Kunjungan Macron dan Posisi Indonesia Terhadap Solidaritas Asia-Afrika

  • Bagikan

Oleh : Frans Eka Dharma. K
(Ances) Aktivis 1998 (KOMRAD), Mantan Ketua Partai Rakyat Demokratik (PRD) Sulawesi Utara (Sulut)

FAJAR.CO.ID – Perancis dalam 3 tahun belakangan ini kehilangan pangkalan-pangkalan militernya di beberapa negara Afrika. Ini berbarengan dengan keterlibatan Perancis dalam konflik Rusia-Ukrania sejak awal operasi khusus militer Rusia ke Ukraina pada tahun 2022.

Fokus negara-negara North Atlantic Treaty Organization (NATO) dan Uni Eropa (UE) membiayai perang Ukraina telah membebani Perancis dengan pembiayaan perang yang saat ini menjadi beban ekonomi Perancis dan negara-negara Uni Eropa lainnya.

Beban biaya ekonomi Perancis telah membuat negara-negara bekas koloni mereka di Afrika merasakan betul bentuk eksploitasi yang lebih massif, yang kemudian mendorong perlawanan langsung terhadap kehadiran pangkalan-pangkalan militer mereka di Afrika.

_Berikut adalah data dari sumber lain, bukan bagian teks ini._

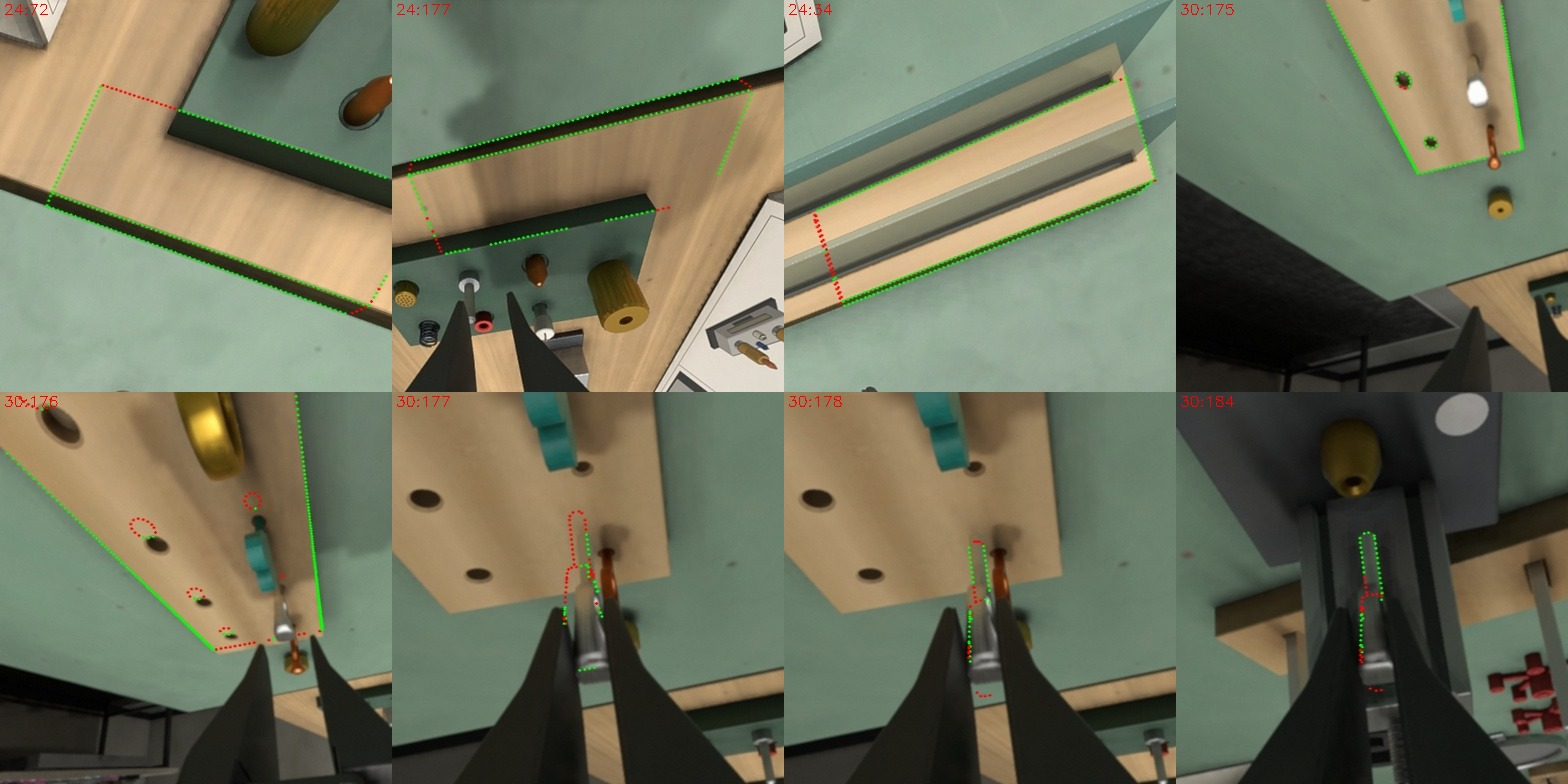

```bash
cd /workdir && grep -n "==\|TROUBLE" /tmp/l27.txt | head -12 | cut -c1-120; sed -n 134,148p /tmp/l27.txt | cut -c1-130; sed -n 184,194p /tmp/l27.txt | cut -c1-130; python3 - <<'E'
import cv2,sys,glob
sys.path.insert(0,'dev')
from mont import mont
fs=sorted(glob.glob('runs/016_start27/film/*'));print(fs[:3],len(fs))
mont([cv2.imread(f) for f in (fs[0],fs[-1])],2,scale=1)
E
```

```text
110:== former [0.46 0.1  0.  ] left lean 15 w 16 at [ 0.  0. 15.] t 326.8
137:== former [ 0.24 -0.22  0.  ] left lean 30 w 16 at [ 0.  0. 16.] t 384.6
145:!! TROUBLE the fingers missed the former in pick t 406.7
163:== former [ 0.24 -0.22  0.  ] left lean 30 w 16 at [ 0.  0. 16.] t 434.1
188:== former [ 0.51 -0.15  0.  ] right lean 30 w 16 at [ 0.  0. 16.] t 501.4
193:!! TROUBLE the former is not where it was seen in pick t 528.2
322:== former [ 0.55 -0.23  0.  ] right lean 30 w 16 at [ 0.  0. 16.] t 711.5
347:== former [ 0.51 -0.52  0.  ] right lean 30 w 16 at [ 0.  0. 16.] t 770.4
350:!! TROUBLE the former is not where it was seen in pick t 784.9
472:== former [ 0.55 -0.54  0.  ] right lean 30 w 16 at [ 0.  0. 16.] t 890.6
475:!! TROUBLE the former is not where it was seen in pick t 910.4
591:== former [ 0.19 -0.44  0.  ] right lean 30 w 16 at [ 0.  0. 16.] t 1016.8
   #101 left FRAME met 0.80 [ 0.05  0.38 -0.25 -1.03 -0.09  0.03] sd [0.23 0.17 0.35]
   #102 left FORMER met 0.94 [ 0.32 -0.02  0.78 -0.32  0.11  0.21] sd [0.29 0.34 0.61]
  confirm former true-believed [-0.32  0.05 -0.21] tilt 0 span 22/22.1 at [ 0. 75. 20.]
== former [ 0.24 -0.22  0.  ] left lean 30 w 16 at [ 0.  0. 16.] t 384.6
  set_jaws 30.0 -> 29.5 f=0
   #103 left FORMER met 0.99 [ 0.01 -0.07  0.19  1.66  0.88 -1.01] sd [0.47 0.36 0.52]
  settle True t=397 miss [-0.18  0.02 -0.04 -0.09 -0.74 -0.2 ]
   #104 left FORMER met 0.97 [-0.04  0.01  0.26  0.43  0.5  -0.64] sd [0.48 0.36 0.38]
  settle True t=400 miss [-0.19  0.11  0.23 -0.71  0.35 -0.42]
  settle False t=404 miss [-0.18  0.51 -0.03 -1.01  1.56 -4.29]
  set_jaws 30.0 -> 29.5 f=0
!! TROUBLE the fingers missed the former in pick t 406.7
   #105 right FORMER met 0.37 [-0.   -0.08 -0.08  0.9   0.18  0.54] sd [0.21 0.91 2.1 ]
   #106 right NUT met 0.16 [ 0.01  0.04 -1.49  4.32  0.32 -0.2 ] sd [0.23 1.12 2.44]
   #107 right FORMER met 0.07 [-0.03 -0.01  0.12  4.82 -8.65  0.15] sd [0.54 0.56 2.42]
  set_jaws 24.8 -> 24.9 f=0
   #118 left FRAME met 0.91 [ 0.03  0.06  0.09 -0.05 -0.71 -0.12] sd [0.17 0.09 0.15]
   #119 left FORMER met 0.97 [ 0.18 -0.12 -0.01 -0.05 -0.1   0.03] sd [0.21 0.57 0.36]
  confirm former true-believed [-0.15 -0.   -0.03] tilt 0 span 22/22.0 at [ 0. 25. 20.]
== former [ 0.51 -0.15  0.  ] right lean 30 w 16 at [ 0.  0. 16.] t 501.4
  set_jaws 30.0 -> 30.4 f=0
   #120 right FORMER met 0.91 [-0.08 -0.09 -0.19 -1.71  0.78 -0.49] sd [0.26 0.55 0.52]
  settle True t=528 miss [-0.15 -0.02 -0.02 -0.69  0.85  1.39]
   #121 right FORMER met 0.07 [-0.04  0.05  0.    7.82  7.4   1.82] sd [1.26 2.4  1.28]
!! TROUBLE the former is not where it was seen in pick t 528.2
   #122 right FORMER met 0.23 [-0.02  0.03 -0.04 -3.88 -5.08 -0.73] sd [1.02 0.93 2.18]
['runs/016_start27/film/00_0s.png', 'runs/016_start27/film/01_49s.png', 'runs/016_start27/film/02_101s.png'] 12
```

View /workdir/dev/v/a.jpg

Perlawanan terhadap Perancis di Koloni Afrika mereka ini cukup menarik. 3 negara Koloni Perancis seperti Mali, Niger dan Burkina Faso, justru diambil alih oleh militernya yang sudah muak dengan praktek Neo kolonialisme Perancis dan mengakhiri rezim boneka yang dianggap bekerja untuk kepentingan asing.

Kemunculan tokoh muda dari kalangan militer di Burkina Faso yang membawa gagasan anti kolonial menjadi ikon baru perjuangan anak muda di seluruh Afrika. Kapten Ibrahim Traore’ yang saat mengambil alih kekuasaan masih berumur 35 tahun jadi simbul keberanian anak muda di seluruh Afrika yang ingin terbebas dari Neo kolonialisme dan membangun masa depan Afrika yang lebih bermartabat.